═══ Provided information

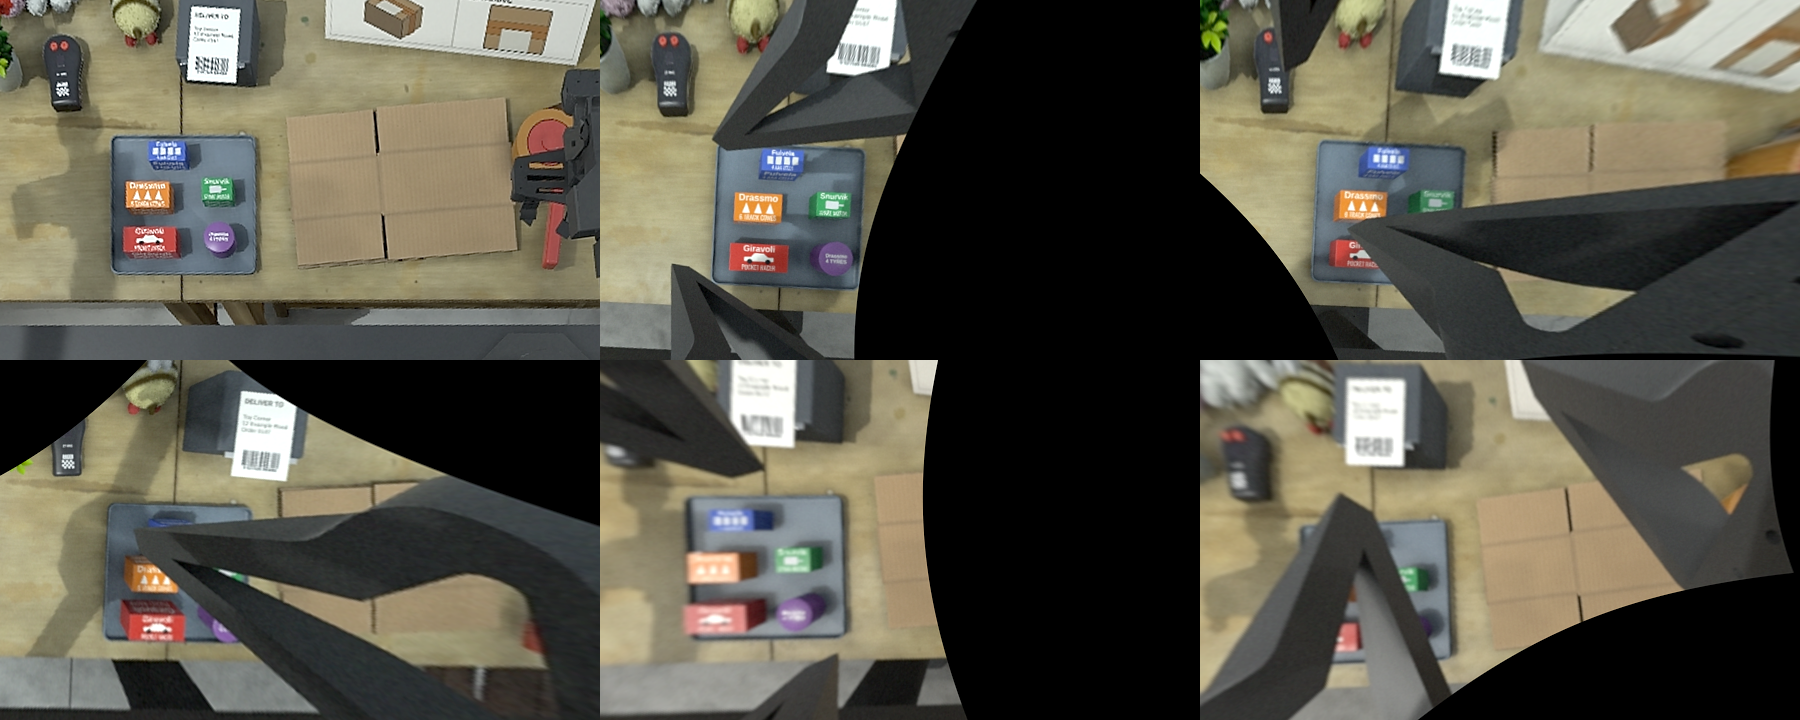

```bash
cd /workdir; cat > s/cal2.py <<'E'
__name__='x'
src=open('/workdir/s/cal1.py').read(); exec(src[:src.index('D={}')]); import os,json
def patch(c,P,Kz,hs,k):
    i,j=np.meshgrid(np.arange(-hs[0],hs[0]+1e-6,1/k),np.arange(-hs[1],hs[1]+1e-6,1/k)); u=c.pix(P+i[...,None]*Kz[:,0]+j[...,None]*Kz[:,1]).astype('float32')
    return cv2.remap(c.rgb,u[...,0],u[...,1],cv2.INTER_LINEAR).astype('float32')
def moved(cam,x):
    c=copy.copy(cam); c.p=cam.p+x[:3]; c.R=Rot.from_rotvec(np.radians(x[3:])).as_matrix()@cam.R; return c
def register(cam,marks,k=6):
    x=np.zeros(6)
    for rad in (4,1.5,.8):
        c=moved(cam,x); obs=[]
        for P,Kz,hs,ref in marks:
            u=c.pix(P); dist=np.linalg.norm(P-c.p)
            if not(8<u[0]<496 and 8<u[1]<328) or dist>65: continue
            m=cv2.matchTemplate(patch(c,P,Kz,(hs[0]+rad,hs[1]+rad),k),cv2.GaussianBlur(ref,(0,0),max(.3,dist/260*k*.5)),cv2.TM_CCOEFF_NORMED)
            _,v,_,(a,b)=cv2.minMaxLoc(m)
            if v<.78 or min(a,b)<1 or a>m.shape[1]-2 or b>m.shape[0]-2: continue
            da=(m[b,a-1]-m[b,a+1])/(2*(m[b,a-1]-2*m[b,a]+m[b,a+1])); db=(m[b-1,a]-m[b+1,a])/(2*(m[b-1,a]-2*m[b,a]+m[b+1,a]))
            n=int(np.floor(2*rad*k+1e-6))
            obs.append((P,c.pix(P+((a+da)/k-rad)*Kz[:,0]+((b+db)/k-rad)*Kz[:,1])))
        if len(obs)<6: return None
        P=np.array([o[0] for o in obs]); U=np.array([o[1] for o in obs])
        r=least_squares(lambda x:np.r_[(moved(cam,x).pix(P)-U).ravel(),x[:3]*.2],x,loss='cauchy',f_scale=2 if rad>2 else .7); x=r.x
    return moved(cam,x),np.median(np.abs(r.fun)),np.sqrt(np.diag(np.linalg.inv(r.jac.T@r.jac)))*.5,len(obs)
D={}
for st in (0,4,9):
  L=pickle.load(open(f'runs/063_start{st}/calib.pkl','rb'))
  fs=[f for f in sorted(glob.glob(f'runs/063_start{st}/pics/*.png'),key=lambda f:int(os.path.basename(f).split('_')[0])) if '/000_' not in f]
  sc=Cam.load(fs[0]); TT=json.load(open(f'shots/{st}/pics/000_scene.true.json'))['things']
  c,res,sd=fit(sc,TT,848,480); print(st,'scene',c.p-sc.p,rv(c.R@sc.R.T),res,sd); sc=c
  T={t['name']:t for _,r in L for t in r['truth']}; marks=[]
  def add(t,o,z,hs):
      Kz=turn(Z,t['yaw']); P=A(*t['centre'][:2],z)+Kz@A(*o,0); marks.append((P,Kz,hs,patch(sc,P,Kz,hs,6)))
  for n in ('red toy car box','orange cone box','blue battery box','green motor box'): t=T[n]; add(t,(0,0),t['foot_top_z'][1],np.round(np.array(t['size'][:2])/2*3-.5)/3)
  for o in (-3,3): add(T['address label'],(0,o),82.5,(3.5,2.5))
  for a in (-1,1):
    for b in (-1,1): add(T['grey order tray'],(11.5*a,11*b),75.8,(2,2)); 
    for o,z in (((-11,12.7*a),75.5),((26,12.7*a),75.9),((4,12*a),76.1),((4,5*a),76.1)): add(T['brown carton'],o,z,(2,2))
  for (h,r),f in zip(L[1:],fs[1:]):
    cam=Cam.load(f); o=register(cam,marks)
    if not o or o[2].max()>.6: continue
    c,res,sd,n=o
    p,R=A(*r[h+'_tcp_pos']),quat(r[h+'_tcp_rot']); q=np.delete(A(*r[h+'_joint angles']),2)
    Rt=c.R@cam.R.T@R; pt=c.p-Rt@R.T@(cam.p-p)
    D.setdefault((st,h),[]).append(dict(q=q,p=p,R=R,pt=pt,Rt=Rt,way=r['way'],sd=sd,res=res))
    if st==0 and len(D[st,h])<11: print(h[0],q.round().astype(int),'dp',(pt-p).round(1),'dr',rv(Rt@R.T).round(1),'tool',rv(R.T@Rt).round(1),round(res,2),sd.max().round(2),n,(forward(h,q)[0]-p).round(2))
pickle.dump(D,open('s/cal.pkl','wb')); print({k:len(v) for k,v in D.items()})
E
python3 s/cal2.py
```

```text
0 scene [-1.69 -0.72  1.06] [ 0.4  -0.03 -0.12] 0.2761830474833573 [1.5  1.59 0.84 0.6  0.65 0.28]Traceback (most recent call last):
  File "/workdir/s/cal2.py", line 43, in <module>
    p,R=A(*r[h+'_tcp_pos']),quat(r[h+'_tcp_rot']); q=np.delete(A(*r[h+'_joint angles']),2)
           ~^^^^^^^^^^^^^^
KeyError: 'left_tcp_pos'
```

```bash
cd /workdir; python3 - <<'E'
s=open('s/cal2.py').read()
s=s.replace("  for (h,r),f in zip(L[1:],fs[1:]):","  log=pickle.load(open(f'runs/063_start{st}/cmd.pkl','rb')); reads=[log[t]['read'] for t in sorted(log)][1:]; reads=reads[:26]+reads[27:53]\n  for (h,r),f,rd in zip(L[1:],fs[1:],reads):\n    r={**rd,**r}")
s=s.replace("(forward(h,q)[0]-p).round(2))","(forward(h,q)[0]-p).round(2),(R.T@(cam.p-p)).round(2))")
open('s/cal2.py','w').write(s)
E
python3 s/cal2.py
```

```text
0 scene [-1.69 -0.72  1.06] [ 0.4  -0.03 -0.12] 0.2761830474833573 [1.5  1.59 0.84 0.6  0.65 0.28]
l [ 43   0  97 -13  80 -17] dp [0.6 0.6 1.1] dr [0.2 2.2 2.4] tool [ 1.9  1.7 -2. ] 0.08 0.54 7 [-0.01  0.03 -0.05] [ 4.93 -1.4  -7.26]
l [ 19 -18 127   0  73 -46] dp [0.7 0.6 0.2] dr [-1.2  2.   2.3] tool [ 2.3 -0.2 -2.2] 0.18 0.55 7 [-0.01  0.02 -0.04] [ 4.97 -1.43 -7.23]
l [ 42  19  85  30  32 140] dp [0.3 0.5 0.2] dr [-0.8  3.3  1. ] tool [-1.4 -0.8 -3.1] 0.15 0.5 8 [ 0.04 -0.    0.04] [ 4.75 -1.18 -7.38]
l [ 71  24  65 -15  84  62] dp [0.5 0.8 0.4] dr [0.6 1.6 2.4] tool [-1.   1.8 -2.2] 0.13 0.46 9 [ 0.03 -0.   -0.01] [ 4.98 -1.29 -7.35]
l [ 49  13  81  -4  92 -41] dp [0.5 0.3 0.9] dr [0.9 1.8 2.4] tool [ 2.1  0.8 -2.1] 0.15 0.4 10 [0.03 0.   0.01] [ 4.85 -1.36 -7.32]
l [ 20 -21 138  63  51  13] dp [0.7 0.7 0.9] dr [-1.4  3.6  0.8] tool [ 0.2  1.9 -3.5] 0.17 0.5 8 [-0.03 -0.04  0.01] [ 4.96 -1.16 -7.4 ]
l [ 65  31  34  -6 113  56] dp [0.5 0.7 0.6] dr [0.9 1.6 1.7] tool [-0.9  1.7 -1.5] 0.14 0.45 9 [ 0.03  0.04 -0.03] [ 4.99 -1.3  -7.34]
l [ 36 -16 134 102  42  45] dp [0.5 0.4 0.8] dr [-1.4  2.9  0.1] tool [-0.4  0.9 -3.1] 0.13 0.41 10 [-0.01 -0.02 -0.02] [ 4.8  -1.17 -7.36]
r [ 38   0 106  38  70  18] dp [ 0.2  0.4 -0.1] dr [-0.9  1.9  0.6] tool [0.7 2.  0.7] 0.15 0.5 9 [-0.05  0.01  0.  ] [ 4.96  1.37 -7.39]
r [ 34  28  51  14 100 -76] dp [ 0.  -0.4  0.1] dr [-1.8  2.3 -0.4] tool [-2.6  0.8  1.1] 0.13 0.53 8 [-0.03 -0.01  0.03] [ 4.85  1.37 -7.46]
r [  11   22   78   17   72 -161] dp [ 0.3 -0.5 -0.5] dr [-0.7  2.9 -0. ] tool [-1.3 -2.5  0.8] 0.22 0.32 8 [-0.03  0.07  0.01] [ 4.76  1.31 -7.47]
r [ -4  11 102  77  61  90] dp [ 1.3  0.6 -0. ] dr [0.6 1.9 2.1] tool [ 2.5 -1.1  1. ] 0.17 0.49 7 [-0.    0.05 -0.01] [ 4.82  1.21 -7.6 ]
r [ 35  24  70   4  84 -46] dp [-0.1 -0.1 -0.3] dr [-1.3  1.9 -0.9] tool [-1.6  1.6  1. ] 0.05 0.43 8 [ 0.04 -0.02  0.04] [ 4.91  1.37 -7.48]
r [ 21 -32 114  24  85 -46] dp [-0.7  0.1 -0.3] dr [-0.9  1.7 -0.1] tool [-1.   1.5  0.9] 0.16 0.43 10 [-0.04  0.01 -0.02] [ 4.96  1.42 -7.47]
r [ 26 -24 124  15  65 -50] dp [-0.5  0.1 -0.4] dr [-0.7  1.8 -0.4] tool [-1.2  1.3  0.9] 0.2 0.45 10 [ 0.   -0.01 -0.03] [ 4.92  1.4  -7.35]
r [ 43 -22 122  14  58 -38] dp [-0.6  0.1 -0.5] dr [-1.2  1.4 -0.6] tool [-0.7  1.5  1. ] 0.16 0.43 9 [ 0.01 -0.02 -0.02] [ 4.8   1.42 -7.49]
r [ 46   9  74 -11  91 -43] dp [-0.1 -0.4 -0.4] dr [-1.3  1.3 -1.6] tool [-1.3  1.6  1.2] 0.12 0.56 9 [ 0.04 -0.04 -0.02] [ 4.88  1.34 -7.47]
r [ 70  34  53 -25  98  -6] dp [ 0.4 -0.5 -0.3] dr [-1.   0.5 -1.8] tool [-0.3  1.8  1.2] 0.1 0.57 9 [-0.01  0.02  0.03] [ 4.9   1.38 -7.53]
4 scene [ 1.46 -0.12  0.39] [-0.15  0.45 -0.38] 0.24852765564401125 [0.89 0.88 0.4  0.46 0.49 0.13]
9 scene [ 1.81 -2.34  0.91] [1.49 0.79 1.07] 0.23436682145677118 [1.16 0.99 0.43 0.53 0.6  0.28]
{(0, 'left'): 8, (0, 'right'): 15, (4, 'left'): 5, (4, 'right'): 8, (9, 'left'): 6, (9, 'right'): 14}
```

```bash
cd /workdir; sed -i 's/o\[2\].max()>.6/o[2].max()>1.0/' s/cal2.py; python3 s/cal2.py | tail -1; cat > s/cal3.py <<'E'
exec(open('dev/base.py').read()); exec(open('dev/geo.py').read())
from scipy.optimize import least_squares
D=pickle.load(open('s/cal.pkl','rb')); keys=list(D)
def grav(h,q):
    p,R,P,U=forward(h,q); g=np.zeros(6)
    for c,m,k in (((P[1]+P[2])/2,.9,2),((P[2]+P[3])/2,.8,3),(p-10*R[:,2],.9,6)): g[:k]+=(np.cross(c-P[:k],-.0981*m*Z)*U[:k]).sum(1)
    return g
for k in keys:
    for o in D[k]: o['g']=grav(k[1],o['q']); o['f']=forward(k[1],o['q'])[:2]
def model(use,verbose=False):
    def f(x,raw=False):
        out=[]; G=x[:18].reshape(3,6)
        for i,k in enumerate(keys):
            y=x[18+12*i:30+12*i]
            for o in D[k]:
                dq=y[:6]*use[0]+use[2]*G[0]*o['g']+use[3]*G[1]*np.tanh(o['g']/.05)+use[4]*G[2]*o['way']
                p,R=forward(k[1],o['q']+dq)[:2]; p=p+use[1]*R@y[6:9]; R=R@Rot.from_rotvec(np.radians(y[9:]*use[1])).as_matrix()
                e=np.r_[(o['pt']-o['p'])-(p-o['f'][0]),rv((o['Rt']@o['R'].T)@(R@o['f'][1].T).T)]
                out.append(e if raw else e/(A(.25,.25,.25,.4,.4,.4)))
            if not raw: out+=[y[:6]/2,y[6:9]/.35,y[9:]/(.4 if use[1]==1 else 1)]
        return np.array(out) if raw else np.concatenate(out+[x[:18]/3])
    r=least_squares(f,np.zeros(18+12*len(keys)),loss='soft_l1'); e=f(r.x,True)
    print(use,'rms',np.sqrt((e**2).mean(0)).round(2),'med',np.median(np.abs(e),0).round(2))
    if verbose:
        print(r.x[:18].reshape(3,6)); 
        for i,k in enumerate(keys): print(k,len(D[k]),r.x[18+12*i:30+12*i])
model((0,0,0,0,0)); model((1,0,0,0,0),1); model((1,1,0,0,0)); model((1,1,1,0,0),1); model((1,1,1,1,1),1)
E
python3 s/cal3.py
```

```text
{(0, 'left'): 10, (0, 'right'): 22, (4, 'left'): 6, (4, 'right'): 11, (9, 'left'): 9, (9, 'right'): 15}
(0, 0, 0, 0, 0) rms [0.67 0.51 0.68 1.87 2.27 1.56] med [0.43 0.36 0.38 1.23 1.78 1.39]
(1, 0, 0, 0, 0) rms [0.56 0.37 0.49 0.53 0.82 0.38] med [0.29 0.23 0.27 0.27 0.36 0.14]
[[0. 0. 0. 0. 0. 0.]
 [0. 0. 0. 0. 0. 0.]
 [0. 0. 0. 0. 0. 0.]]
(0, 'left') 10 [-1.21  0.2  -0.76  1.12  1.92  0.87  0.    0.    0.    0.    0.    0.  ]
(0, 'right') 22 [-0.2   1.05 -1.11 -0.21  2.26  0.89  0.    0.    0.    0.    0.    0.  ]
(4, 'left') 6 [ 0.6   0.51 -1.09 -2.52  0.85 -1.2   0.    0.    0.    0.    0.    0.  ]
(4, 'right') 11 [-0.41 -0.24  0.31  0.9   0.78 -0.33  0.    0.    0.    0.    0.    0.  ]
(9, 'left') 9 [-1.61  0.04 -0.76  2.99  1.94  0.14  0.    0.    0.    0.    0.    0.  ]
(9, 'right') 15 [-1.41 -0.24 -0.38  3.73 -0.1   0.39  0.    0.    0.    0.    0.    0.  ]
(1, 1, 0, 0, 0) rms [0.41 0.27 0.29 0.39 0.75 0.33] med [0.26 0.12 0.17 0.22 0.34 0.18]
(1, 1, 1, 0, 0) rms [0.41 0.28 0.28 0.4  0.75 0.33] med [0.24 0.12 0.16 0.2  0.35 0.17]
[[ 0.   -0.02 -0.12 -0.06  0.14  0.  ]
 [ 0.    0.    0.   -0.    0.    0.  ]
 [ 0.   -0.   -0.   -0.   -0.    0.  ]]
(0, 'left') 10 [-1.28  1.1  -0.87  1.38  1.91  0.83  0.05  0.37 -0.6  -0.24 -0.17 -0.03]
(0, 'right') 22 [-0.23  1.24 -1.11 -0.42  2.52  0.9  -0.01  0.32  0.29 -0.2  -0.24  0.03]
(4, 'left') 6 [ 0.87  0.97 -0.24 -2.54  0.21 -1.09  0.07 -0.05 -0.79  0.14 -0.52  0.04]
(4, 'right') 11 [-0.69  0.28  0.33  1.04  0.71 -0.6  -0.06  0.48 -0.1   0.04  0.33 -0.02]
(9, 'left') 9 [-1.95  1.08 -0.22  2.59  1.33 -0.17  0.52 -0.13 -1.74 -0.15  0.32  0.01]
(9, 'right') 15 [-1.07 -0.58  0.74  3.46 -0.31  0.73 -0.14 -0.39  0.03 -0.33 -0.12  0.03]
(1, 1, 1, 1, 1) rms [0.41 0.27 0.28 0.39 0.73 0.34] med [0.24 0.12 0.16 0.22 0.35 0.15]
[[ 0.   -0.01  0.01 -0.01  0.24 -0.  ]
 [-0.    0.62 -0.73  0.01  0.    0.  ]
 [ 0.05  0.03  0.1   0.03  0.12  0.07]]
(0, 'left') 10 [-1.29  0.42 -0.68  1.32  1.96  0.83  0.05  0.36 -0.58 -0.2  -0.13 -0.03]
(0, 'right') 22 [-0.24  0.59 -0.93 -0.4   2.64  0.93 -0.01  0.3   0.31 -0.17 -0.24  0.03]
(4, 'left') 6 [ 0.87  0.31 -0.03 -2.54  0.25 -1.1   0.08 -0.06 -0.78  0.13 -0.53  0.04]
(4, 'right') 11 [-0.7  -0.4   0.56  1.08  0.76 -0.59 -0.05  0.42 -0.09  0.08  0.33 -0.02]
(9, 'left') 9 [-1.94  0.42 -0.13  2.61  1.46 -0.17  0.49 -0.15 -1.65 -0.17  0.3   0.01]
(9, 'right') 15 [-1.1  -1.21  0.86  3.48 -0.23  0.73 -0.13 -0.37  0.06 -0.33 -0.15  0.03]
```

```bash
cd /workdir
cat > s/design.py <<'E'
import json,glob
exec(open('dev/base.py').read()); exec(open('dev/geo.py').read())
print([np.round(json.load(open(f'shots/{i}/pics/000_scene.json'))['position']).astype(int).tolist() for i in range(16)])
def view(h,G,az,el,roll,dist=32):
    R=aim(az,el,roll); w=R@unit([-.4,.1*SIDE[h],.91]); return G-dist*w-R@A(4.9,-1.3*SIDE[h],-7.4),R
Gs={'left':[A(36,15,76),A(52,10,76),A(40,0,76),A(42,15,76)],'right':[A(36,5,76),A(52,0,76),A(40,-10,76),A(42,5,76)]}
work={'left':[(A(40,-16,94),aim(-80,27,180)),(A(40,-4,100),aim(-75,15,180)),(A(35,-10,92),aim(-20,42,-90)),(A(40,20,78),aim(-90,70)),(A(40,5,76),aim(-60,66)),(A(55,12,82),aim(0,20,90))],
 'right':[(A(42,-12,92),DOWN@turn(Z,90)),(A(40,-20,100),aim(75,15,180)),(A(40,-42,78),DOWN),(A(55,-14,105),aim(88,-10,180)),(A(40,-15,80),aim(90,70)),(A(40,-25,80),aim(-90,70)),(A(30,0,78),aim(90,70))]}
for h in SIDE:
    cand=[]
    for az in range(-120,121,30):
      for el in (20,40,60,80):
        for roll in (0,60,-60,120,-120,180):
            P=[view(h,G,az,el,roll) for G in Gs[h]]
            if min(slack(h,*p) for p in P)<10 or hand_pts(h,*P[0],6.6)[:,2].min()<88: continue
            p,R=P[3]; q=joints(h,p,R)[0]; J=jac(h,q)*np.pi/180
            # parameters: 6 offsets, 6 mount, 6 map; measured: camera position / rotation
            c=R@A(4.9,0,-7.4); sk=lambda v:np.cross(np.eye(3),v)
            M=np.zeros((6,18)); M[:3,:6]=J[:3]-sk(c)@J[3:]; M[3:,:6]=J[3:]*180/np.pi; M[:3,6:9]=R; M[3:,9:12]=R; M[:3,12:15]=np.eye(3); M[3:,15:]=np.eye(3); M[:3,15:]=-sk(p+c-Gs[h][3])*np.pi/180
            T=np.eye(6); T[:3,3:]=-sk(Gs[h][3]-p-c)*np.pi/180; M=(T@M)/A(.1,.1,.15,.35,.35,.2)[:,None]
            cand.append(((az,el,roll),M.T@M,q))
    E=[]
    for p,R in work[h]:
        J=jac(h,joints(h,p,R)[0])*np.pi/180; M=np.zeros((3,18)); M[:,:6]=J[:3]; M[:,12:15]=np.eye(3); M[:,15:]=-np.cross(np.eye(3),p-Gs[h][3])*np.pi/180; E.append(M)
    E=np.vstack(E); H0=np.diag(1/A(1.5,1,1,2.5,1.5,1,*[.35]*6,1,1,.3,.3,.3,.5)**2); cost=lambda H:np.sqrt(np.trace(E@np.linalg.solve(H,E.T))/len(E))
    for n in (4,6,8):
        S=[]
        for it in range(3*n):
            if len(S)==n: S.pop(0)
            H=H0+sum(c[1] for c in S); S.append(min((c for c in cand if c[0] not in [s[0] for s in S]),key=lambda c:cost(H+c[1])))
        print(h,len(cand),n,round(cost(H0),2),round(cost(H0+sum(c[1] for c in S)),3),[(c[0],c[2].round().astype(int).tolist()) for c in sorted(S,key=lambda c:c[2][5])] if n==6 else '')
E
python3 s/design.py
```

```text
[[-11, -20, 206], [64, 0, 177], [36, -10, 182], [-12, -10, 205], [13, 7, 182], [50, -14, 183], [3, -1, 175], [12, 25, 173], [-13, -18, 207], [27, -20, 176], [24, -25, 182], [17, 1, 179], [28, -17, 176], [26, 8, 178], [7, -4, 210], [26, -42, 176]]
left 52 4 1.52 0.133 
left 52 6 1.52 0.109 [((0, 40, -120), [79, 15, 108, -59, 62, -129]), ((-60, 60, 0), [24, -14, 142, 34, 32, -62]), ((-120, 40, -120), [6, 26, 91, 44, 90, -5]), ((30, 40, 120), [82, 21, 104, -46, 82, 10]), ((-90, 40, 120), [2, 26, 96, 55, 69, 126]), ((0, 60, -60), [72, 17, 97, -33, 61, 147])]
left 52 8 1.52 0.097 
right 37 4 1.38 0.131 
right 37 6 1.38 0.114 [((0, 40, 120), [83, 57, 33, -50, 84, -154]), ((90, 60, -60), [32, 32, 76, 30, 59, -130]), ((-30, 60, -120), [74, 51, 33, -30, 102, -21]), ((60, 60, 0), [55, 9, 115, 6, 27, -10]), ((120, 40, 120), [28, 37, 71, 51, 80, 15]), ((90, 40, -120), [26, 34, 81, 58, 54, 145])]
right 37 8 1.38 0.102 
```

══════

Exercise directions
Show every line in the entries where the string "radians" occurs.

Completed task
    c=copy.copy(cam); c.p=cam.p+x[:3]; c.R=Rot.from_rotvec(np.radians(x[3:])).as_matrix()@cam.R; return c
                p,R=forward(k[1],o['q']+dq)[:2]; p=p+use[1]*R@y[6:9]; R=R@Rot.from_rotvec(np.radians(y[9:]*use[1])).as_matrix()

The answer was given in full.